Bekerjalah dengan ikhlas. Berilah thausiyah dalam kebenaran, kesabaran, dan kasih sayang kepada semua yang terlibat dalam organisasi itu, sebab nasehat adalah harta bagi orang yang beriman. Jika terdapat isyu atau gosip, tutuplah telinga antum dan segera bertaubat. Singkirkan segala ghil (dengki, benci, iri hati) antum terhadap saudara antum sendiri. Dengan itulah, Bilal yang mantan budak menemui mulianya.“


Percikan ini saya dapatkan dari sebuah grup yang berisikan para pejuang syariah dan khilafah. Percikan yang insyaAllah semakin meneguhkan perjuangan untuk tetap berputar bersama jama’ah dalam mengarungi lautan dakwah yang tak pernah tenang. Futur, mundur, dan melawan arus bukanlah logika dan tindakan rasional seorang hamba yang amat terobsesi dengan syurga. Jelas.
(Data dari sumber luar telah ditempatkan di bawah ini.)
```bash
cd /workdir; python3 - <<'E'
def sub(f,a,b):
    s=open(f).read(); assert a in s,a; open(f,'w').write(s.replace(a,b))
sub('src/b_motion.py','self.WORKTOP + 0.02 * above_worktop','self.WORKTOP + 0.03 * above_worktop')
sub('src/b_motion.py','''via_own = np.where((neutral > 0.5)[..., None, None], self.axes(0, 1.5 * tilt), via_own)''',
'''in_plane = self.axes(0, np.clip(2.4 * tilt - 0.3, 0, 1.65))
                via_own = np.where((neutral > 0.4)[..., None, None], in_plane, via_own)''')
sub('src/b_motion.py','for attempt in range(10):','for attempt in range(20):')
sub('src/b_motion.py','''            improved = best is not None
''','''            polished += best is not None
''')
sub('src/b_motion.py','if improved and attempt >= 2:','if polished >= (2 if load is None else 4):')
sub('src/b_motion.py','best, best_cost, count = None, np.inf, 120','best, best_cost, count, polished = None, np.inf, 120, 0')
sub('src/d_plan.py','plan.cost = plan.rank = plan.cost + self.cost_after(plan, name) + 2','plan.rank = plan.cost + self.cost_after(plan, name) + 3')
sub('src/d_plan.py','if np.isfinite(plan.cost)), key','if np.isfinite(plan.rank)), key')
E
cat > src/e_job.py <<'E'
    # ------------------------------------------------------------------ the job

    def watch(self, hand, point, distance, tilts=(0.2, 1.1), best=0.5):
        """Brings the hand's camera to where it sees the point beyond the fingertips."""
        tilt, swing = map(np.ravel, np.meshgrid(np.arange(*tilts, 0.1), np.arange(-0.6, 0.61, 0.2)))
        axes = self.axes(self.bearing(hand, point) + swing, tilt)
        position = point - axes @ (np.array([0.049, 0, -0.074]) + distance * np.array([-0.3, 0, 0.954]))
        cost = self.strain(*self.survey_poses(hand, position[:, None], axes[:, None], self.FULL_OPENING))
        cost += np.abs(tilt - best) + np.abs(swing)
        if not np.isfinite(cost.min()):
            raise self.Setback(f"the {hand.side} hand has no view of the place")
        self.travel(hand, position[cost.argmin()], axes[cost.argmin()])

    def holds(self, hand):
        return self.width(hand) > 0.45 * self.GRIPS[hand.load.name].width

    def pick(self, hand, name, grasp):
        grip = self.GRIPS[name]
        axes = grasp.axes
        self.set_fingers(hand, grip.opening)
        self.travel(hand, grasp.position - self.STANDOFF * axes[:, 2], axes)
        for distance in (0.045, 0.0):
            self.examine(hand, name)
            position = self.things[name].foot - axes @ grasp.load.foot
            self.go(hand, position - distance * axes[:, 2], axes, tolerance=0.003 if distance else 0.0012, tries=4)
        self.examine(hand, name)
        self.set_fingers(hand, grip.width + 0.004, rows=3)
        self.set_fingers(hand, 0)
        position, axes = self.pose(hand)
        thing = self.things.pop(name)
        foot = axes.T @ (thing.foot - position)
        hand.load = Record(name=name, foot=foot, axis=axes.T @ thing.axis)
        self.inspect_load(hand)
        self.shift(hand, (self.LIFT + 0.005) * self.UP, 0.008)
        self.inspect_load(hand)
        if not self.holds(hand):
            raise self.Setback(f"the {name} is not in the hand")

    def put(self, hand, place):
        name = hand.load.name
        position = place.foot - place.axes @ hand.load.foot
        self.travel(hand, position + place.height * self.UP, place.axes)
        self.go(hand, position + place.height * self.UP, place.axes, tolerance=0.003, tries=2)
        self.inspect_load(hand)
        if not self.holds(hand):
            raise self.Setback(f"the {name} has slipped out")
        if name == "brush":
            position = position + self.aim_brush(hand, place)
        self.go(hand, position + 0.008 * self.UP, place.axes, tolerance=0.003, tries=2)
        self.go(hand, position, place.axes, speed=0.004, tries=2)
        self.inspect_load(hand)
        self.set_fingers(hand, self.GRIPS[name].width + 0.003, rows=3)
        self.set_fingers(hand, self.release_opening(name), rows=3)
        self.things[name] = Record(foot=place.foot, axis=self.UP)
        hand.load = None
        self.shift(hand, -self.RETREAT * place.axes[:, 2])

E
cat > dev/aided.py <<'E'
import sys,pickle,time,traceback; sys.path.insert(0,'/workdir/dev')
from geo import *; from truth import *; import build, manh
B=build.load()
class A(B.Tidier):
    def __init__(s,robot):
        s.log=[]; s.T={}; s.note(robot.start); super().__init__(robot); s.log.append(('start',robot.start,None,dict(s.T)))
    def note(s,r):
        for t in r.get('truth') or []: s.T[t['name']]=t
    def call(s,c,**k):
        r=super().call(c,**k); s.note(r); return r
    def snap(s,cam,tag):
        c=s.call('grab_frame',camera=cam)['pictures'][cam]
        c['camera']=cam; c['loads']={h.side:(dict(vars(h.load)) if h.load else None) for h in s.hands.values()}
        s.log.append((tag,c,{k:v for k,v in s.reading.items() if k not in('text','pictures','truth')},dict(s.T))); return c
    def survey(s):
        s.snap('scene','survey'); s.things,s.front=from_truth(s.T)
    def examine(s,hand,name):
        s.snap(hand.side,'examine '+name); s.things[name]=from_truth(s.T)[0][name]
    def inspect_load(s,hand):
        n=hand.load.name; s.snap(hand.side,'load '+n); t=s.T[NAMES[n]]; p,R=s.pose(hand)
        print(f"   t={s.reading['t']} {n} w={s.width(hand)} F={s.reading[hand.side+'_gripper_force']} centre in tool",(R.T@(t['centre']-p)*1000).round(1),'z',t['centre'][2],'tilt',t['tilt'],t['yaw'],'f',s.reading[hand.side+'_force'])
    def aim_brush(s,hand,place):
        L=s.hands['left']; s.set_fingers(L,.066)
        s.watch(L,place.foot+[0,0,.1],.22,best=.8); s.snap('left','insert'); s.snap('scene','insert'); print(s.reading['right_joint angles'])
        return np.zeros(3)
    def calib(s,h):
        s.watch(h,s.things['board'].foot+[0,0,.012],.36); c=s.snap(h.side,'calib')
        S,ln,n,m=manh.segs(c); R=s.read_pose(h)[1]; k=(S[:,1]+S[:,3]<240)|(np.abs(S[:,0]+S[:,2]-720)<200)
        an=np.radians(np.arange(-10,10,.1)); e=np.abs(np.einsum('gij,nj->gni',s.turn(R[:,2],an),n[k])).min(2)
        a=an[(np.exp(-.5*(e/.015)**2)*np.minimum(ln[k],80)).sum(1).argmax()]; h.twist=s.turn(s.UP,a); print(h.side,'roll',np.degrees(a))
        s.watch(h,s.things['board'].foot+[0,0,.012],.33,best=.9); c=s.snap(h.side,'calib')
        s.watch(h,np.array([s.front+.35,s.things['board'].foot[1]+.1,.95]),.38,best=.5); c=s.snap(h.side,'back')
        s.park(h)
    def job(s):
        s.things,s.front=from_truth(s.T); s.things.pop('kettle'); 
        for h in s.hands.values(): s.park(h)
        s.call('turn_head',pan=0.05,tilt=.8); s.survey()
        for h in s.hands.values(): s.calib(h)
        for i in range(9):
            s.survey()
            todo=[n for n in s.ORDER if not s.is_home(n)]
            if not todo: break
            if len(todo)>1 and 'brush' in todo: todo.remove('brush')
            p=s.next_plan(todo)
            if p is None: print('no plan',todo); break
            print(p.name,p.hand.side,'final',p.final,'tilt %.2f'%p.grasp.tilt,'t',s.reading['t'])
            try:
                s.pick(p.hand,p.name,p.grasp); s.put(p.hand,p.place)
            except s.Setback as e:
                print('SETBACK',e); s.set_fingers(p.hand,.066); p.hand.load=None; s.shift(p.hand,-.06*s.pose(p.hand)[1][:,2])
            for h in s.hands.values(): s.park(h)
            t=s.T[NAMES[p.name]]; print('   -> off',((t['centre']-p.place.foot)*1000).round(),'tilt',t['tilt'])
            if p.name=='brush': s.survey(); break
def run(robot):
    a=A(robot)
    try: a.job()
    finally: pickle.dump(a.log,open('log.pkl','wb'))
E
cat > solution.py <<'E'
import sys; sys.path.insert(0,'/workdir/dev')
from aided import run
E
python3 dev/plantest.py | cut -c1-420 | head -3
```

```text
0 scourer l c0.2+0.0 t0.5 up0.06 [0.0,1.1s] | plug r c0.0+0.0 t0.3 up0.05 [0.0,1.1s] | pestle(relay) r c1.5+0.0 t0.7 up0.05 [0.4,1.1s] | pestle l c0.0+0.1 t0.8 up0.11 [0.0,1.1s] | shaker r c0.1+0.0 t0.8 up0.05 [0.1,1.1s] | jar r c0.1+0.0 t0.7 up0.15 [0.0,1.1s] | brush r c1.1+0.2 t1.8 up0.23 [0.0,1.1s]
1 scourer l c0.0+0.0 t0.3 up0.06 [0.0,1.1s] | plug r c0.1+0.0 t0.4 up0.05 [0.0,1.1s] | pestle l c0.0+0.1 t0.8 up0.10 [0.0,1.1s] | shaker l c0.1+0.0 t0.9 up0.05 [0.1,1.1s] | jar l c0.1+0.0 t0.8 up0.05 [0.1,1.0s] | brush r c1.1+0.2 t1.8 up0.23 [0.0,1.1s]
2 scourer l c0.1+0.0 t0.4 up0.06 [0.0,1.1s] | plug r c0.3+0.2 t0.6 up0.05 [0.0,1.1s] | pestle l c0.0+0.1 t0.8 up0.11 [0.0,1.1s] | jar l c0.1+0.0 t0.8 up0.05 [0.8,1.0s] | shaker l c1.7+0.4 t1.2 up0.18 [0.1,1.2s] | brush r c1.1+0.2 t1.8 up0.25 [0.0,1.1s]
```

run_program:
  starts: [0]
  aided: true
Istiqomah merupakan harga yang tak ternilai, maka menjaganya haruslah hati-hati. Oleh karenanya, aktivitas dakwah mesti ditekuni dengan serius ditopang dengan usaha yang sedikit lebih keras. Dengan pengorbanan yang sedikit lebih besar. Penantian yang sedikit lebih sabar. Serta mata yang senantiasa melihat dengan keyakinan bahwa syurga sudah dalam dekapan.